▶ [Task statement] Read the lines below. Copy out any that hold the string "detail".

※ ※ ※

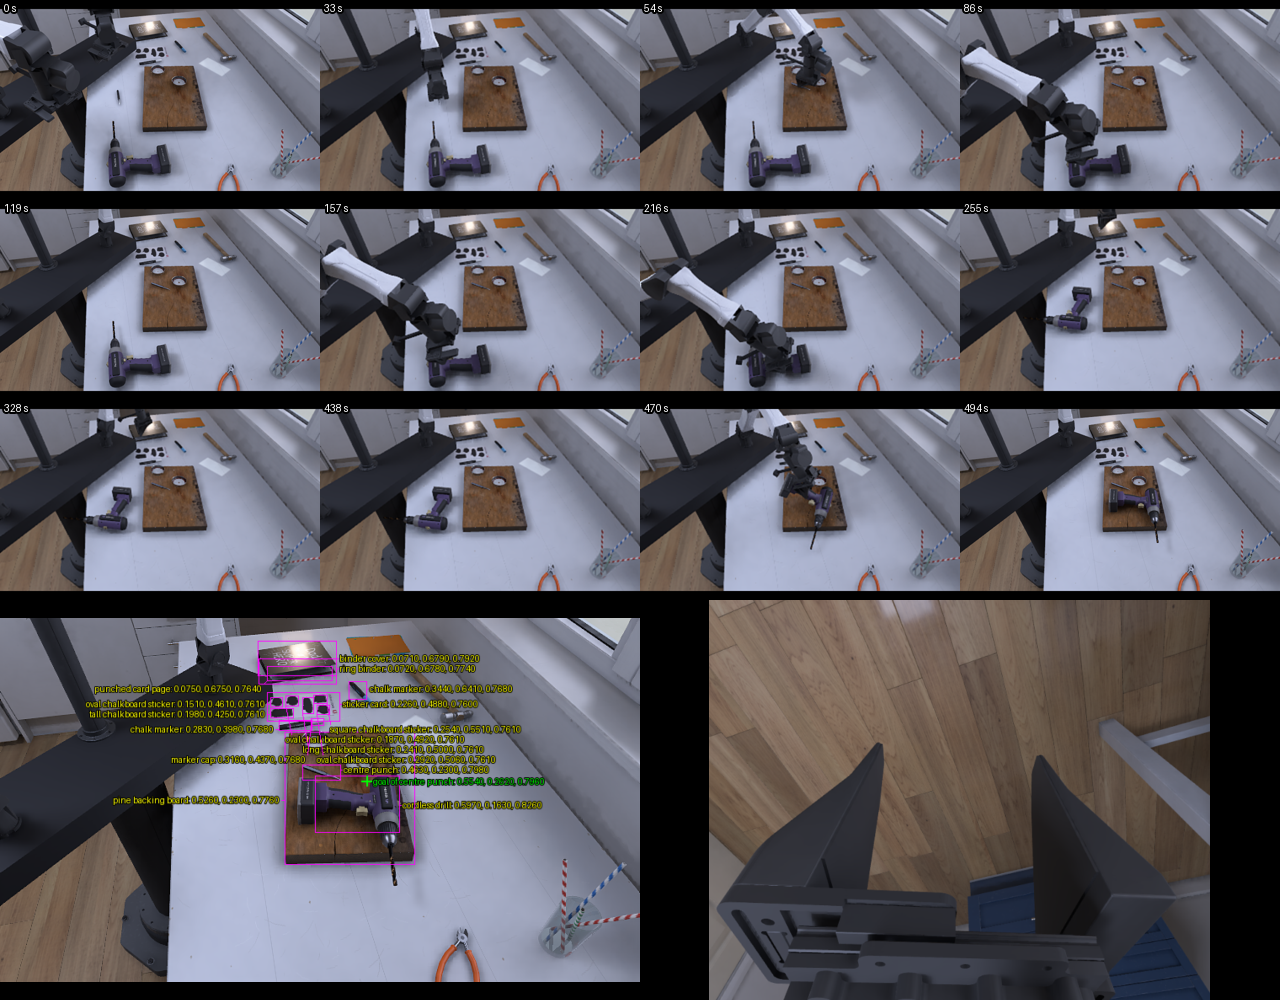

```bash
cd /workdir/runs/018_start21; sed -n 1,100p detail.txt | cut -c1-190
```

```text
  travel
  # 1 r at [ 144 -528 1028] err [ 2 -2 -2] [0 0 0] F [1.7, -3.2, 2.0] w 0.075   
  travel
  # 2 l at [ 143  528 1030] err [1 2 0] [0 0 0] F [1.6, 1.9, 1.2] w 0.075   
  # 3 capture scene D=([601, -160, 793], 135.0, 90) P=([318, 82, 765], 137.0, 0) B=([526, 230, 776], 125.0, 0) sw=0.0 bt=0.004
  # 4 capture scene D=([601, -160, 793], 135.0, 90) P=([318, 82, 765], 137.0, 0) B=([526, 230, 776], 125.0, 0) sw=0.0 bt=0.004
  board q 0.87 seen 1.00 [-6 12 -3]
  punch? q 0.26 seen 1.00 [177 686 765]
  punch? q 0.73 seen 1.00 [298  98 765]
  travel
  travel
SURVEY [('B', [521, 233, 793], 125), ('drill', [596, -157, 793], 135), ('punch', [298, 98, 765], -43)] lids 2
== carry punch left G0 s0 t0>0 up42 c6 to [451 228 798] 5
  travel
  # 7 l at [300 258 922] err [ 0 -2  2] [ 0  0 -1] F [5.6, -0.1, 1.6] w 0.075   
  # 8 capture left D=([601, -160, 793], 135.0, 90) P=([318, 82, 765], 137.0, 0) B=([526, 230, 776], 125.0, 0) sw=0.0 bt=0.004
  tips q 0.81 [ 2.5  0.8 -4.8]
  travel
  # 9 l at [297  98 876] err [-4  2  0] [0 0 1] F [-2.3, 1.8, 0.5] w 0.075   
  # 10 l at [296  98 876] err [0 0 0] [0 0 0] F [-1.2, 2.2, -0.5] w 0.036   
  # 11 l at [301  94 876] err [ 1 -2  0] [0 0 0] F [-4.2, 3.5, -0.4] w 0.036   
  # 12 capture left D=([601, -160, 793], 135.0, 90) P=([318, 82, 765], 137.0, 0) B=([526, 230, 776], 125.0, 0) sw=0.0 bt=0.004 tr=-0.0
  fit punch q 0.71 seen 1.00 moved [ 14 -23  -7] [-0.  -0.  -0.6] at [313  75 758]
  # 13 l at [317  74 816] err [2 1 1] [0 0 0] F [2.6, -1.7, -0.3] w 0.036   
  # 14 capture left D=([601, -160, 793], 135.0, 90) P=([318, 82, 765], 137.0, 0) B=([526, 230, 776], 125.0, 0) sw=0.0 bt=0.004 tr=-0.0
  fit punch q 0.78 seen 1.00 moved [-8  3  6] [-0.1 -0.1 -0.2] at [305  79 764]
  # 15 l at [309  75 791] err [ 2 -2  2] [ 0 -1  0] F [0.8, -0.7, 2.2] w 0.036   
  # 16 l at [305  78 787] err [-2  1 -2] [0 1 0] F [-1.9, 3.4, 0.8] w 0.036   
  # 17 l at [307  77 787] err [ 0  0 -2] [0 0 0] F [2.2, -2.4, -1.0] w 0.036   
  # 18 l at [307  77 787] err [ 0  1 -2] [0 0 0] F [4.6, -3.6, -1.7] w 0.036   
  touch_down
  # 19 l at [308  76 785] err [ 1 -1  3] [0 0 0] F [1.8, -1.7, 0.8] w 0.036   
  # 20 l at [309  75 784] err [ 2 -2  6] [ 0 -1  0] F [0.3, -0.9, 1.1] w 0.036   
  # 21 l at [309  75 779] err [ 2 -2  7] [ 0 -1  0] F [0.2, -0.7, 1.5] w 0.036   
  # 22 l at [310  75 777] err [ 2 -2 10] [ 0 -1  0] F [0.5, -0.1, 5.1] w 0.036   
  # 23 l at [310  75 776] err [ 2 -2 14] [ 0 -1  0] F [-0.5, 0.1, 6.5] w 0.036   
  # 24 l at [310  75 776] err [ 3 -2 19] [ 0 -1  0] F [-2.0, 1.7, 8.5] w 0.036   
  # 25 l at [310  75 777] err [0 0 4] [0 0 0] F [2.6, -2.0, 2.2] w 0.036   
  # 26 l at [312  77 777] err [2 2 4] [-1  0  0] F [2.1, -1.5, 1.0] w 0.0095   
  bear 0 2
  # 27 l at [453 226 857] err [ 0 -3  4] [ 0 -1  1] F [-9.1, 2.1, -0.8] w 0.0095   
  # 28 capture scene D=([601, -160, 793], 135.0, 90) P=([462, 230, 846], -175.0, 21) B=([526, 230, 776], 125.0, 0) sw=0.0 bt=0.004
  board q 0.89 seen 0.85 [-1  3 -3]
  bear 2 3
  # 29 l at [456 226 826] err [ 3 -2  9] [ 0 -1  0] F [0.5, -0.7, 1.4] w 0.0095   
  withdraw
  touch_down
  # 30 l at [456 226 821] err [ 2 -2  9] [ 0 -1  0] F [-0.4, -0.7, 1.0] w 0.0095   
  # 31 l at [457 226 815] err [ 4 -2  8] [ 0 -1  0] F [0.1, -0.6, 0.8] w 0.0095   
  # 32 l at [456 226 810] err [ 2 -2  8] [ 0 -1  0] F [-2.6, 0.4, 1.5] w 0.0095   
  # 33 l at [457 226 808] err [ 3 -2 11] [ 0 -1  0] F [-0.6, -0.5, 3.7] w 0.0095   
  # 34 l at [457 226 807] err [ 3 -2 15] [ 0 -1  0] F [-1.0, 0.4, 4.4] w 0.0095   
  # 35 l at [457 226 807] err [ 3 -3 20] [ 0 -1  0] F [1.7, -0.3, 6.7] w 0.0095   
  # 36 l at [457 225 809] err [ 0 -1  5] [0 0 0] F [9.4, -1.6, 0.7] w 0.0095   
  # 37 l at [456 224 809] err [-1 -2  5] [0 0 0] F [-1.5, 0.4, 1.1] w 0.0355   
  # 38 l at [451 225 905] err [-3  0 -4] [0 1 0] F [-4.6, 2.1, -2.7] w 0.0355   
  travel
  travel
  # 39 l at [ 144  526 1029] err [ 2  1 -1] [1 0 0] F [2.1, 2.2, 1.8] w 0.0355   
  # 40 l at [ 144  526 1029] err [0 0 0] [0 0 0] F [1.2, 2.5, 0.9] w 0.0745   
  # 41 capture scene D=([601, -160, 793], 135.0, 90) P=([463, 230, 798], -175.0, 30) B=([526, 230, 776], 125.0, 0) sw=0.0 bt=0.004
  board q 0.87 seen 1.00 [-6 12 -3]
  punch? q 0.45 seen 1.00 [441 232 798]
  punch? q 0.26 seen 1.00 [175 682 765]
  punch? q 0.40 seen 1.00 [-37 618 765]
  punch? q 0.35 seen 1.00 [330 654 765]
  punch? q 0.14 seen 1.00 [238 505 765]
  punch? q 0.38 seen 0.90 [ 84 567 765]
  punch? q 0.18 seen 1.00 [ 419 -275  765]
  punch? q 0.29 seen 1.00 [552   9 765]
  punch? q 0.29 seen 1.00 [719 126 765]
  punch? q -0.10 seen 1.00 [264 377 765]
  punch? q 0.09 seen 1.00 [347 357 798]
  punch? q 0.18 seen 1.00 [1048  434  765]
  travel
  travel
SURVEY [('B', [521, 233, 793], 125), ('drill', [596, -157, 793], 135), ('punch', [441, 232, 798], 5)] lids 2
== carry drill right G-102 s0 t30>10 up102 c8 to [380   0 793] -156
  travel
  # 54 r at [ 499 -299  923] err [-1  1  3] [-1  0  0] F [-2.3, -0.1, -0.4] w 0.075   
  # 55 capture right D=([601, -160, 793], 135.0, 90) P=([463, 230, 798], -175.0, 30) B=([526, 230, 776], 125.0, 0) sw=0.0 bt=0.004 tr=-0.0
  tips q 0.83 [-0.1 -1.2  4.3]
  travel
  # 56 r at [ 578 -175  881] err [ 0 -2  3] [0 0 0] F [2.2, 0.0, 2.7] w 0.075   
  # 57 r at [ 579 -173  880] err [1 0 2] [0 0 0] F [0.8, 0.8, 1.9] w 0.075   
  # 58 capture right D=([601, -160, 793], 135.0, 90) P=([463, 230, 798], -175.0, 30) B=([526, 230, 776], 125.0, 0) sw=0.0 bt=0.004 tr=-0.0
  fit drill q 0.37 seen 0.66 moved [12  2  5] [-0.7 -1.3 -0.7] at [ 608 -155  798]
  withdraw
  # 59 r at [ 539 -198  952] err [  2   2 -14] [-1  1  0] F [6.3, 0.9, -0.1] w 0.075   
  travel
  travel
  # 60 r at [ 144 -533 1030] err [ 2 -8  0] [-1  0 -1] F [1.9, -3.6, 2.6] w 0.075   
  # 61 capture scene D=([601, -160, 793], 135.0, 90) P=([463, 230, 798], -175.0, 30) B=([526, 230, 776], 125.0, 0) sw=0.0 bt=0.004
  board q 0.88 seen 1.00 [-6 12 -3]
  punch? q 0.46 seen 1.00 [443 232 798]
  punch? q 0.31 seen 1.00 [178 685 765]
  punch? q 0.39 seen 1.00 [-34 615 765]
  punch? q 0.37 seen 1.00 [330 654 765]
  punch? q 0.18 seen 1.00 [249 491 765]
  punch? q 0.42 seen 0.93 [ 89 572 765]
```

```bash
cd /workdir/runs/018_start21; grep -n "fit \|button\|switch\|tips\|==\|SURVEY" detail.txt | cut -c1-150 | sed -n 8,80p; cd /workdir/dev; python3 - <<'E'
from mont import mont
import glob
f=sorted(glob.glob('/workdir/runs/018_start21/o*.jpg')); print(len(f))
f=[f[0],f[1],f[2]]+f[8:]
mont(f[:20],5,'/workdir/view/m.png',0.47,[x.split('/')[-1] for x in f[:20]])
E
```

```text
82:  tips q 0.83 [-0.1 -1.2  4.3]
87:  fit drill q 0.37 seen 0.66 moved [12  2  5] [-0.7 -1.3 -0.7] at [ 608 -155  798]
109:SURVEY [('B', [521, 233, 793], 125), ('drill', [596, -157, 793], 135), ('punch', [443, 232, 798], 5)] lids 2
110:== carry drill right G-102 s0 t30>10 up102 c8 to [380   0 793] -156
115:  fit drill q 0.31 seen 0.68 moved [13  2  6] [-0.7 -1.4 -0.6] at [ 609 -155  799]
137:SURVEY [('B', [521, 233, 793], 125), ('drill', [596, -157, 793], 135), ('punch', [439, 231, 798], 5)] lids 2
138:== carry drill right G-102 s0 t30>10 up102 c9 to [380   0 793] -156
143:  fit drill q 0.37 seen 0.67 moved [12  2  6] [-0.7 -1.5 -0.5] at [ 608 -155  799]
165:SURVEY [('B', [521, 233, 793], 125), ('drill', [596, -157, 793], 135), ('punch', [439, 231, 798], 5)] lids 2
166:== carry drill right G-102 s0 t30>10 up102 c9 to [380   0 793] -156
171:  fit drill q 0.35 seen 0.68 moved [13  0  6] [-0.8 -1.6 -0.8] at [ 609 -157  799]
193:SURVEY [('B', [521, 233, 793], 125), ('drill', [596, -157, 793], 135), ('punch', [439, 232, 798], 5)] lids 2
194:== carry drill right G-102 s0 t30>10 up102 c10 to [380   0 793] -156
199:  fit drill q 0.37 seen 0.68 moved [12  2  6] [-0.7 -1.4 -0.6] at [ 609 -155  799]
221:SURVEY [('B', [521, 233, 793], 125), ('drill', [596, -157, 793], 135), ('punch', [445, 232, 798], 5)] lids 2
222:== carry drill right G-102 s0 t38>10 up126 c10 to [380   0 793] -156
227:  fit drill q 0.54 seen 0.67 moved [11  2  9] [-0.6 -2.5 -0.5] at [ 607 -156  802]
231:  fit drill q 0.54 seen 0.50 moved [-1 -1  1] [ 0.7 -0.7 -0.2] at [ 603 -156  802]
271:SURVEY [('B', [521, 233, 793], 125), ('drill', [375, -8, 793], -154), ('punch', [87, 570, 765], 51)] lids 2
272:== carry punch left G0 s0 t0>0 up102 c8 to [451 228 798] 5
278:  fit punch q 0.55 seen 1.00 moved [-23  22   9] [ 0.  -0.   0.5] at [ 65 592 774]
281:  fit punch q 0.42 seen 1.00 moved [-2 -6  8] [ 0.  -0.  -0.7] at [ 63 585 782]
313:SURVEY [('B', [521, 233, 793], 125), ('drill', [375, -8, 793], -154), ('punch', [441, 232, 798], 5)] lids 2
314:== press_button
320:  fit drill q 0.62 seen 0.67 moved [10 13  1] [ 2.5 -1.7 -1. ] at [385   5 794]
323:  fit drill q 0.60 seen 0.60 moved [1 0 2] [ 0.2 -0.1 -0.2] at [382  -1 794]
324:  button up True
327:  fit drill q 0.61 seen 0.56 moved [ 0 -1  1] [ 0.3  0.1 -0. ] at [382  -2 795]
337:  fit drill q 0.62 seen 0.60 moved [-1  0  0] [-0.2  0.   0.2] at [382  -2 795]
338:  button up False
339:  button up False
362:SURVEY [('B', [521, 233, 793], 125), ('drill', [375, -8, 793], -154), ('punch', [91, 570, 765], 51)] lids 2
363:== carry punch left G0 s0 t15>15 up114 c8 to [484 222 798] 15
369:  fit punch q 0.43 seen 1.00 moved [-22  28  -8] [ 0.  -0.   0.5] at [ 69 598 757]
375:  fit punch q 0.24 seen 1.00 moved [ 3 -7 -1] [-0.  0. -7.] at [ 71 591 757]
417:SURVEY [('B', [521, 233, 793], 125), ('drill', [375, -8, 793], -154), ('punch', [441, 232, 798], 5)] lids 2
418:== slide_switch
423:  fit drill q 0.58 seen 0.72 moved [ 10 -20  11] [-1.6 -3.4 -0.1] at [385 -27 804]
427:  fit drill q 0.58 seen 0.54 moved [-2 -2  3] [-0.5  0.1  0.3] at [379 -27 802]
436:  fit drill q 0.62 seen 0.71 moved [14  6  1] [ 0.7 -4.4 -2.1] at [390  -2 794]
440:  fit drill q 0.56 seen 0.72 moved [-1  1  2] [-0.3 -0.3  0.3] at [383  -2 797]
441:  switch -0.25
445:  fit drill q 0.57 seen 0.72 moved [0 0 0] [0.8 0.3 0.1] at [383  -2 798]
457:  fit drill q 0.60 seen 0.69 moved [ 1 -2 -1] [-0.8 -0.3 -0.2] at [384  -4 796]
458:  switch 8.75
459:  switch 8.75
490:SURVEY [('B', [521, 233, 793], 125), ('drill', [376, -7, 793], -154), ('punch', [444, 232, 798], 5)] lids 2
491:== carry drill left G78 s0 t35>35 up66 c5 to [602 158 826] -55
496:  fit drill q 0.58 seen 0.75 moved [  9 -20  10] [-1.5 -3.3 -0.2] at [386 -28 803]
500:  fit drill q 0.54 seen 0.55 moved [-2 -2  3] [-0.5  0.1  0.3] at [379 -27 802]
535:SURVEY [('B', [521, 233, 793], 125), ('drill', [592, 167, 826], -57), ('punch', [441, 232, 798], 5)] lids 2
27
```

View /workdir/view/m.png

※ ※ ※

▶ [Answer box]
cd /workdir/runs/018_start21; sed -n 1,100p detail.txt | cut -c1-190
cd /workdir/runs/018_start21; grep -n "fit \|button\|switch\|tips\|==\|SURVEY" detail.txt | cut -c1-150 | sed -n 8,80p; cd /workdir/dev; python3 - <<'E'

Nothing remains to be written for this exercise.